Doctor holding an anatomical diagram of the female urinary system during a consultation

The majority of urethral caruncles occur in postmenopausal women. The drop in estrogen leads to atrophy of the urethral and vaginal mucosa, with a loss of elasticity and increased fragility of the perimeatal tissues. This condition favors the herniation of the urethral mucosa through the meatus.

The genitourinary syndrome of menopause (GSM) constitutes the reference nosological framework. It associates vaginal dryness, dyspareunia, pollakiuria, and recurrent urinary infections. The urethral caruncle fits into this picture of global mucosal atrophy, not as an isolated pathology.

Chronic irritations (hygienic protections, tight clothing, microtraumas related to intercourse) exacerbate the phenomenon on already weakened mucosa. This association explains why local treatment with topical estrogens constitutes the first-line therapy, before any surgical discussion.

Symptoms of the urethral caruncle: what motivates the consultation

The urethral caruncle remains asymptomatic in a significant proportion of cases and is then discovered during examination. When it becomes symptomatic, the clinical picture associates several signs to varying degrees:

  • Bleeding on contact or spotting in underwear, often confused with postmenopausal vaginal bleeding
  • Pain or burning during urination (dysuria), sometimes wrongly attributed to a cystitis or urinary infection
  • Soft, reddish mass visible at the urethral meatus, sensitive to palpation
  • Discomfort with direct contact (clothing, sexual intercourse, wiping)

Pain is rarely spontaneous but is constantly provoked by contact. This mechanical nature of the symptoms points towards the caruncle rather than a pure urinary infection, where the pain is mainly during urination.

The most common diagnostic error is treating dysuria related to the caruncle with antibiotics, thinking it is a bacterial infection. A negative urine culture in a postmenopausal woman presenting with dysuria should prompt investigation for a lesion of the meatus.

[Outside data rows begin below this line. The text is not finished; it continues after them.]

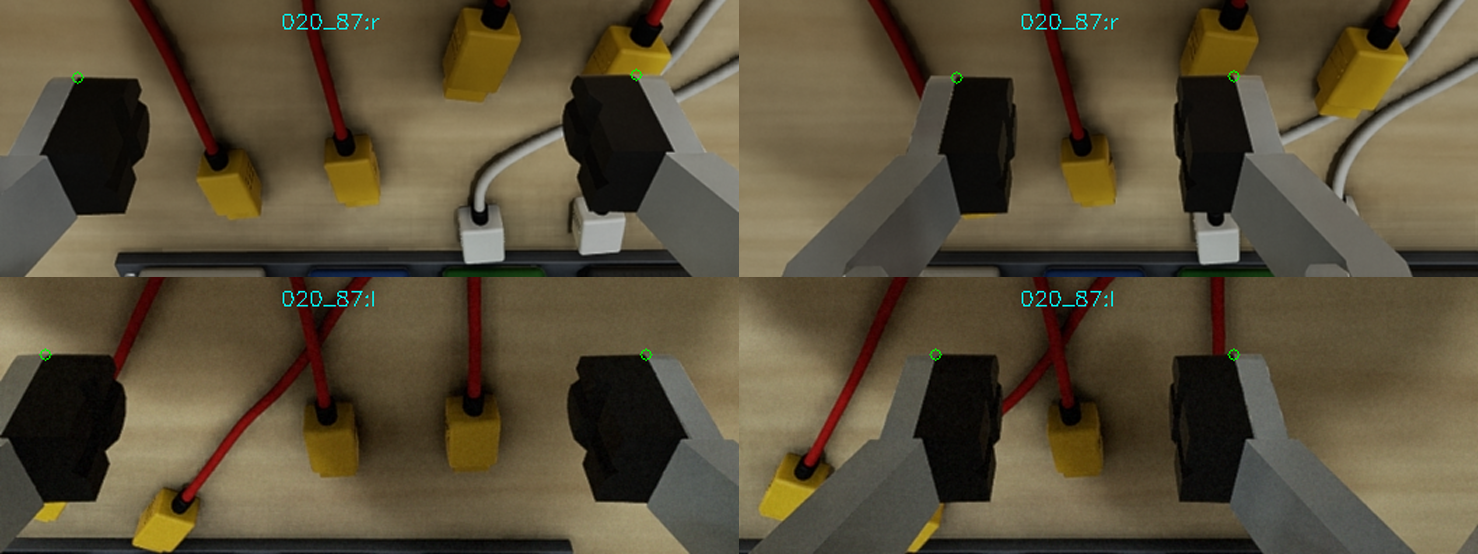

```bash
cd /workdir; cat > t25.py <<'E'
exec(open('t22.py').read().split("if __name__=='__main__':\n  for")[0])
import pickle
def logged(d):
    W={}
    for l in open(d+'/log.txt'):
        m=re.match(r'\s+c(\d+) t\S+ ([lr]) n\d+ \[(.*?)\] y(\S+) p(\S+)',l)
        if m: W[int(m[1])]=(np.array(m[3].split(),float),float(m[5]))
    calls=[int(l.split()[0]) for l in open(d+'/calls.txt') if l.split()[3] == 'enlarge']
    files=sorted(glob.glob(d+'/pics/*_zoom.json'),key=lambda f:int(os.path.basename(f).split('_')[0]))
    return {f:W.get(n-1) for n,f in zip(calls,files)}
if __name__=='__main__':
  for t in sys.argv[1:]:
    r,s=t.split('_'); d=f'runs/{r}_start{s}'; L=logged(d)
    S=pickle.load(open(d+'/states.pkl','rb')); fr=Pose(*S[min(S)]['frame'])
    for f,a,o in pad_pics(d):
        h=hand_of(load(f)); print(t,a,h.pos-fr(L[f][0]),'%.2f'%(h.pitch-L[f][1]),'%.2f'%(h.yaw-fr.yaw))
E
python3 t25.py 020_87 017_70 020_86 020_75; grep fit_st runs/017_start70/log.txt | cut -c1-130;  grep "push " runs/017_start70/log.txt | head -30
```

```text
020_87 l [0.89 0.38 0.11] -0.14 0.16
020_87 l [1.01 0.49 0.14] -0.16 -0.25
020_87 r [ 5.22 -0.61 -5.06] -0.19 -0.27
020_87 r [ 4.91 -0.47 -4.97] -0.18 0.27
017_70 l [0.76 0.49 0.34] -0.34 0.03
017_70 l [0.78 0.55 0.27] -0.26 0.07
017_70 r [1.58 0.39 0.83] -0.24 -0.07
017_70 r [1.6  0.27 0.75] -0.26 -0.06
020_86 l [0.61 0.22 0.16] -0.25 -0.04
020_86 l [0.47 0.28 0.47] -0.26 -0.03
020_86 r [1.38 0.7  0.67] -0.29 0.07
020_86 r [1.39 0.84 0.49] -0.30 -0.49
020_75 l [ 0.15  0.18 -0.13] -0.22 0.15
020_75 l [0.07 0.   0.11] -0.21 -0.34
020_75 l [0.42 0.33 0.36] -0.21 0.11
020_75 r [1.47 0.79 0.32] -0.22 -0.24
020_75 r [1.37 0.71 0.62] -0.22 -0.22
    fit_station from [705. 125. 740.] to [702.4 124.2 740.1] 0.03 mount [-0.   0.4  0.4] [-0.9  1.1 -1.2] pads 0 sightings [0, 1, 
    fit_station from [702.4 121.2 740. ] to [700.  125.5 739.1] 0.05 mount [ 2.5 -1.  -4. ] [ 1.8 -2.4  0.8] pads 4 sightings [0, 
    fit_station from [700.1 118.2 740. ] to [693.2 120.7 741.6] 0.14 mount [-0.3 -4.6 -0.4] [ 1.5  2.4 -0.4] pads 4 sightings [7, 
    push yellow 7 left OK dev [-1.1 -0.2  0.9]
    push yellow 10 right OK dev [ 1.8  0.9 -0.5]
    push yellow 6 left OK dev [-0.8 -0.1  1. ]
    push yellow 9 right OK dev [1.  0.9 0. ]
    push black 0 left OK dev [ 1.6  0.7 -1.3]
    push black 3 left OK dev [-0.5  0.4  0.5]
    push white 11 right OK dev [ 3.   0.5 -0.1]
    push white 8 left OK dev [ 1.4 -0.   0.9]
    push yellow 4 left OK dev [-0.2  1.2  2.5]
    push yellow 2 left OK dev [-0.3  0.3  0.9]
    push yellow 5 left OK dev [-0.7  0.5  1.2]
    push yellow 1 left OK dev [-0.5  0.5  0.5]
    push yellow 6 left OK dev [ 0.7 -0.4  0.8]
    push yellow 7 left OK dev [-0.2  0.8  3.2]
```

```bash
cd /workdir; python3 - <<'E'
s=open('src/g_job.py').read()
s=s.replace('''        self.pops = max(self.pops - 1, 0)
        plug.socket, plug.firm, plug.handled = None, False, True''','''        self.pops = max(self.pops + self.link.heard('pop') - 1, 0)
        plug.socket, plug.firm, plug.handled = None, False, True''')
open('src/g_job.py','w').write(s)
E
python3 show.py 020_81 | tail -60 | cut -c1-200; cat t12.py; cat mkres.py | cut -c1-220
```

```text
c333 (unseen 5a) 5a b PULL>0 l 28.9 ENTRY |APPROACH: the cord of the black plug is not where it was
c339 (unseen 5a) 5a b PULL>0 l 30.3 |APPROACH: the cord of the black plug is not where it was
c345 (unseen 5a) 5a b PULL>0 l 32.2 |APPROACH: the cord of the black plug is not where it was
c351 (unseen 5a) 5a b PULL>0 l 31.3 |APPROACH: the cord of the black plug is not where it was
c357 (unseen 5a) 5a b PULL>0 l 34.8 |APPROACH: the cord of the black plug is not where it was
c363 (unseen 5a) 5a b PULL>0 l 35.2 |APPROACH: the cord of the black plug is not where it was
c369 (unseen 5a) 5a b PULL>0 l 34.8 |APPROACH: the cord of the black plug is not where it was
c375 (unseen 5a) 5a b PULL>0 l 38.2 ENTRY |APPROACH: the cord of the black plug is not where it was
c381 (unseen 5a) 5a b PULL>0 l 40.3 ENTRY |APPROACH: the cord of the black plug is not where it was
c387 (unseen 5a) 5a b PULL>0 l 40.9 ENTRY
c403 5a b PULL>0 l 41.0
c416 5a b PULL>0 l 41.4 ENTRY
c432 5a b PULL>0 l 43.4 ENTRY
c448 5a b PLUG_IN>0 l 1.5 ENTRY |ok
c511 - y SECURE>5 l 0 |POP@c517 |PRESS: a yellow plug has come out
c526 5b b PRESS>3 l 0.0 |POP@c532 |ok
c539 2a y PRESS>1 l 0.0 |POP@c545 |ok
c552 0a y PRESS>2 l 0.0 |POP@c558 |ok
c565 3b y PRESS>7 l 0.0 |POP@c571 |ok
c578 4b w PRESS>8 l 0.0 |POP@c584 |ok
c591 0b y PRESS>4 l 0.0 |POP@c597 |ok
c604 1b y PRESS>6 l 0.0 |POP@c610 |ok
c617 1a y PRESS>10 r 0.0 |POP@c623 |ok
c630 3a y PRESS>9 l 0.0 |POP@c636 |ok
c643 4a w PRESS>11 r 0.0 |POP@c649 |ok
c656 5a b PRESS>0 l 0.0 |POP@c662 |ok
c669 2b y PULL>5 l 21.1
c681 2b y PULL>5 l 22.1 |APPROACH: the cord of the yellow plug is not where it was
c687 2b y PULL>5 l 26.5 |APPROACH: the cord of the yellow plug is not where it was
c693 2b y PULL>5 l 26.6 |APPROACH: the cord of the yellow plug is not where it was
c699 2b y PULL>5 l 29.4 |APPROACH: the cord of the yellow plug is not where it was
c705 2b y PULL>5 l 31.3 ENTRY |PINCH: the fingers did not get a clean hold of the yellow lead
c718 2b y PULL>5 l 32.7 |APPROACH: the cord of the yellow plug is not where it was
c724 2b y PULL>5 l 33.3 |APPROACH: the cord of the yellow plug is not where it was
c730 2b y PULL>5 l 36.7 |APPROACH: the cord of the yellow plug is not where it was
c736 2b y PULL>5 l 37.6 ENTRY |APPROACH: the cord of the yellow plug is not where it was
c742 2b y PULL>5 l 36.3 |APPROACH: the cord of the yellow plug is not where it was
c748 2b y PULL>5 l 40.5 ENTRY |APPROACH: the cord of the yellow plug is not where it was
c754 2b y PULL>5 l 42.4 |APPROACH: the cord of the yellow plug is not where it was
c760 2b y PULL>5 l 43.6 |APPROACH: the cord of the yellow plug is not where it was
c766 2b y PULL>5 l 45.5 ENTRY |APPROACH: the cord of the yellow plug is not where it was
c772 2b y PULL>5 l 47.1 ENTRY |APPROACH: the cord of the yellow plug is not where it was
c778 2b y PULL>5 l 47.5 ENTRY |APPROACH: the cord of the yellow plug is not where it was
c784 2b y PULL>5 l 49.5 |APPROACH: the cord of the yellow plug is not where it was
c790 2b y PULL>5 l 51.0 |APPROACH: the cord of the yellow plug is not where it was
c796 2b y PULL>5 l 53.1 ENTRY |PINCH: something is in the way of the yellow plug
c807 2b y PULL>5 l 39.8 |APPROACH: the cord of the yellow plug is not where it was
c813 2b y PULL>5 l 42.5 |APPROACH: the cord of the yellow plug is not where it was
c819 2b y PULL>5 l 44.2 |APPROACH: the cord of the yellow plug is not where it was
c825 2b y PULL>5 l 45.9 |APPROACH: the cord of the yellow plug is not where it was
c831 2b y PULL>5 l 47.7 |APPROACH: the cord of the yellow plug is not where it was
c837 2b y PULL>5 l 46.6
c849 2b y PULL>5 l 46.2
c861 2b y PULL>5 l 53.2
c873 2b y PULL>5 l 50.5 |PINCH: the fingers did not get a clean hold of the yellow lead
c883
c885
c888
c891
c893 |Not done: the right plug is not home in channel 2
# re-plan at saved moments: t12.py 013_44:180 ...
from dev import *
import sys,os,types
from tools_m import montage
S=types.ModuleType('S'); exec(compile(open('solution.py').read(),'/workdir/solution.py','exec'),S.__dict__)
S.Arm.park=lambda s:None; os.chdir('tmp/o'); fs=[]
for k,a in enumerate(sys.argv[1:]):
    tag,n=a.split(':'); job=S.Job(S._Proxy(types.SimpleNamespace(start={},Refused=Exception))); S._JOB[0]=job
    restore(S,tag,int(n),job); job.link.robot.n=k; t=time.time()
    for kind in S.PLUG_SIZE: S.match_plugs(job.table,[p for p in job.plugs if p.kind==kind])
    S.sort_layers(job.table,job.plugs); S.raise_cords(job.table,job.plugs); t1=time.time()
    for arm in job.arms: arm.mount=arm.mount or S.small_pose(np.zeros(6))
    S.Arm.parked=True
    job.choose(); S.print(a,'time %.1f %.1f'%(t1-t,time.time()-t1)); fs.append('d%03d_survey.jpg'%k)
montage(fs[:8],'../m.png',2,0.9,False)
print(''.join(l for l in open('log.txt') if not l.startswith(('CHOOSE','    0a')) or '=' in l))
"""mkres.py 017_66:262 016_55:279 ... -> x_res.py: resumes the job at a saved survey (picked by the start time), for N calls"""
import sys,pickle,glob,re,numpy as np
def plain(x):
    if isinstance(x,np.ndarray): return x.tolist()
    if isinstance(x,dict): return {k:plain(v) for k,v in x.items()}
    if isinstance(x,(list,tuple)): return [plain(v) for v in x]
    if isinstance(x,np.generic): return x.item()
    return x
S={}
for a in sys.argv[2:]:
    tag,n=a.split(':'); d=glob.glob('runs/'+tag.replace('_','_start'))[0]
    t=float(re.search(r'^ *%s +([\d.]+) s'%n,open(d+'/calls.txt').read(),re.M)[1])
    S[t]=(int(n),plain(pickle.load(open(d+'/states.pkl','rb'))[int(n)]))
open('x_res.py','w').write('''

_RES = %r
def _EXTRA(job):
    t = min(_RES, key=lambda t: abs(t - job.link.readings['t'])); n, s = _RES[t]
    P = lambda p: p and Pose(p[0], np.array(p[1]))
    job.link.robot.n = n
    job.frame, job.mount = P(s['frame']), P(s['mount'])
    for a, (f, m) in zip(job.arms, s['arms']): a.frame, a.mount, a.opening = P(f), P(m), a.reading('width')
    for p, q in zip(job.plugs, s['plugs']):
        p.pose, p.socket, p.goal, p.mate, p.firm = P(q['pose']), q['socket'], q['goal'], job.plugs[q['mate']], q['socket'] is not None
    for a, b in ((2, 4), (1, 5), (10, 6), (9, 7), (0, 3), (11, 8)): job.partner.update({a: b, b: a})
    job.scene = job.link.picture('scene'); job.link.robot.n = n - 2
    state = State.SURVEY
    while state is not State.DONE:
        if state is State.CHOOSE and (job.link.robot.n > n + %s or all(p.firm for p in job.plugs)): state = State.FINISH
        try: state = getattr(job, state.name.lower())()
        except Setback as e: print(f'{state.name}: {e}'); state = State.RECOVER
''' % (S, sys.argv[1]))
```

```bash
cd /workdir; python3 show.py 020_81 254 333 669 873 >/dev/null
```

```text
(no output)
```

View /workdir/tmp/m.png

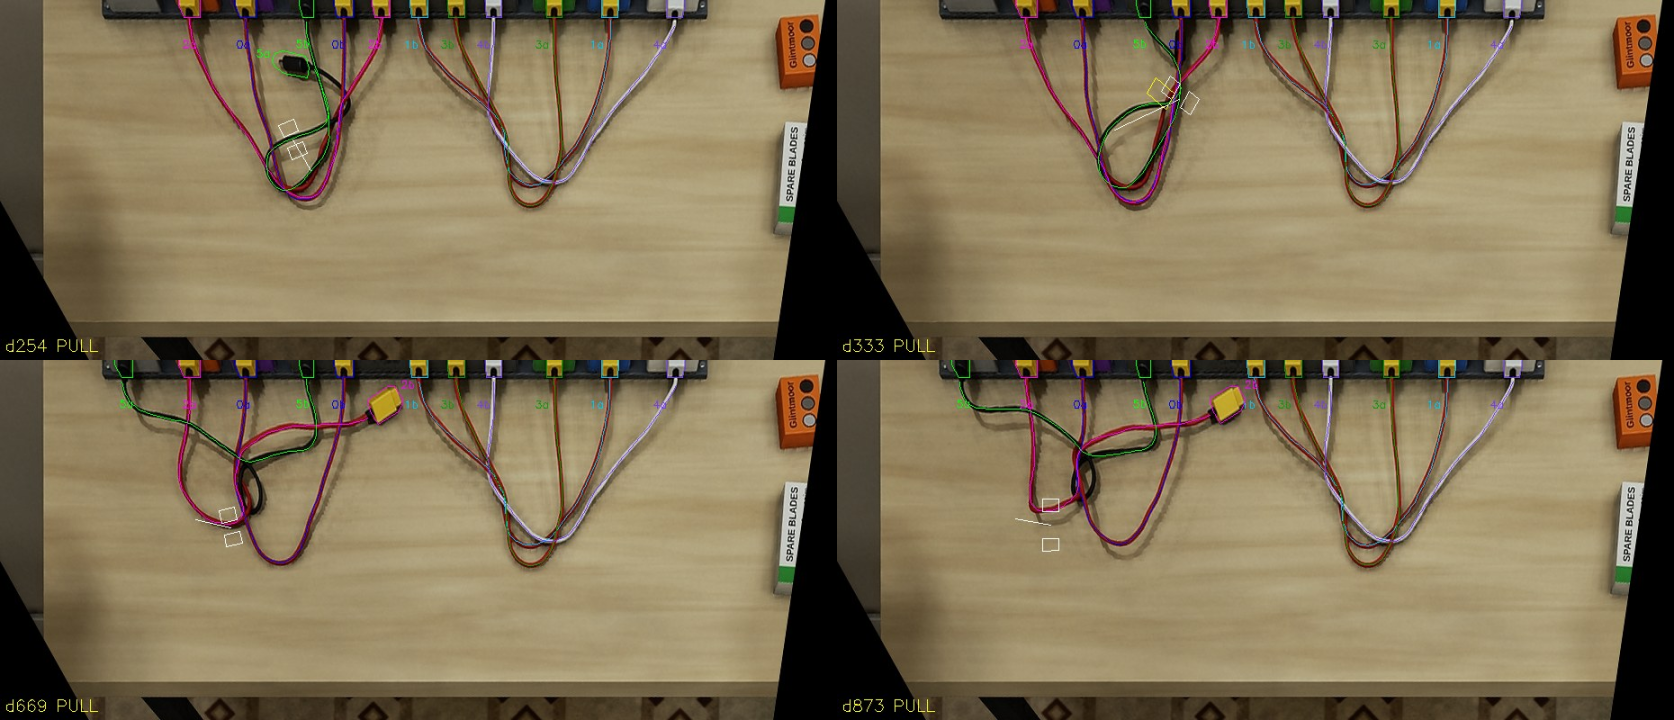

Treatment of the urethral caruncle: topical estrogens versus surgical excision

Woman reading a brochure about urinary health in a pharmacy

The first-line treatment is based on the application of estrogens in cream (estriol or estradiol) directly on the lesion and the peri-urethral mucosa. This local treatment aims to restore mucosal trophicity and reduce the size of the caruncle. The response to topical estrogens is usually achieved within a few weeks in most cases of moderate symptoms.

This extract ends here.